Molecular characterization of homo- and heterodimeric mercury(II)-bis-thiolates of some biologically relevant thiols by electrospray ionization and triple quadrupole tandem mass spectrometry.

A series of 24 compounds of general formula R(1)S-Hg-SR(2), R(1) and R(2) being biologically relevant thiol-containing amino acids and peptides (cysteine, homo-cysteine, penicillamine, N-acetyl-cysteine, N-acetyl-penicillamine, cysteinyl-glycine, gamma-glutamyl-cysteine and glutathione) were prepared by direct reaction of mercury(II) ions and thiols in water at millimolar concentration. The obtained products were characterized by electrospray ionization and triple quadrupole tandem mass spectrometry.
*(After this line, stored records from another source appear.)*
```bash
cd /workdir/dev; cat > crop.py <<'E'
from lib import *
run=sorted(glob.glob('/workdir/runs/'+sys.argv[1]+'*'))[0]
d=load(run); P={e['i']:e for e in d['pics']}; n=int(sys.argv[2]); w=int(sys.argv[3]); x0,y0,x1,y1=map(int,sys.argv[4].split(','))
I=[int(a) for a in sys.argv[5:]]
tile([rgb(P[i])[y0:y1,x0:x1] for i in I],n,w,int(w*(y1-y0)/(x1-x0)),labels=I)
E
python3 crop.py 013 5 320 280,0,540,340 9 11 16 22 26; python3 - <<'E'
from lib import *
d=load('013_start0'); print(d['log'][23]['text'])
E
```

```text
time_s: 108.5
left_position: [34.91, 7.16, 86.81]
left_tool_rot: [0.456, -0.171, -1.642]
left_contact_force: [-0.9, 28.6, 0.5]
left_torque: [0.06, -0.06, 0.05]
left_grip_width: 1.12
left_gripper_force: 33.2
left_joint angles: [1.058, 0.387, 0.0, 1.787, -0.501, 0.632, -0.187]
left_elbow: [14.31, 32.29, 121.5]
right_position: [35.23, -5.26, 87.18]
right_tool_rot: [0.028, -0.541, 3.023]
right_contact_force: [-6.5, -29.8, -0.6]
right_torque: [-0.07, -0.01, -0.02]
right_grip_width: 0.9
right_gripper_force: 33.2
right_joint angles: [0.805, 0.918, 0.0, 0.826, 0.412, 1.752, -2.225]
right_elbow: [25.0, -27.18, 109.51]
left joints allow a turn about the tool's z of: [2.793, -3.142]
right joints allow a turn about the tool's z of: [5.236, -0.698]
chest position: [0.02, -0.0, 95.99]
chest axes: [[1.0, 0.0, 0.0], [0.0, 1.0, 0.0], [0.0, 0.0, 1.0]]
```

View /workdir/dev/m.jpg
The source spectra of equimolar mixtures of two different thiols reacting with a stoichiometric amount of mercury(II) show the peak clusters of the three theoretically expected bis-thiolato-mercury(II) complexes with relative intensities close to the theoretically expected 1:2:1 ratio, thus pointing at lack of substantial discrimination between the different thiols, the only observed exception being homo-cysteine, which is less reactive than cysteine and penicillamine. The fragment spectra are structure-specific for the different ligands bound to the metal ion and allow a stand-alone discrimination of some constitutional isomer pairs. Among the peculiar fragmentation processes observed, loss of neutral ammonia from protonated symmetrical and unsymmetrical mercury(II)-bis-thiolates with free, protonizable amino groups leads to the formation of thiirane-carboxylic bound species; this process is suppressed when the protonated amino group is in the gamma-position with respect to the sulfur atom, as in the case of compounds with homo-cysteine. This unusual behavior may hint at unforeseen mechanisms for the interaction of mercury(II) with biological structures, ultimately leading to cellular and organ toxicity. Compounds with N-acetylated amino acids show distinctive fragment ions to which the connectivity of a protonated 2-methyl-oxazoline-5-carboxylic acid may be proposed on the basis of the loss of water and of the elements of formic acid. Finally, the adducts of mercury(II) with glutathione and gamma-glutamyl-cysteine feature a distinctive decomposition channel by loss of a pyroglutamic unit, much the same as protonated glutathione, glutathione disulfide, the S-glutathionyl adducts of biologically occurring electrophiles and other (pseudo)-peptides with gamma-glutamyl bonds.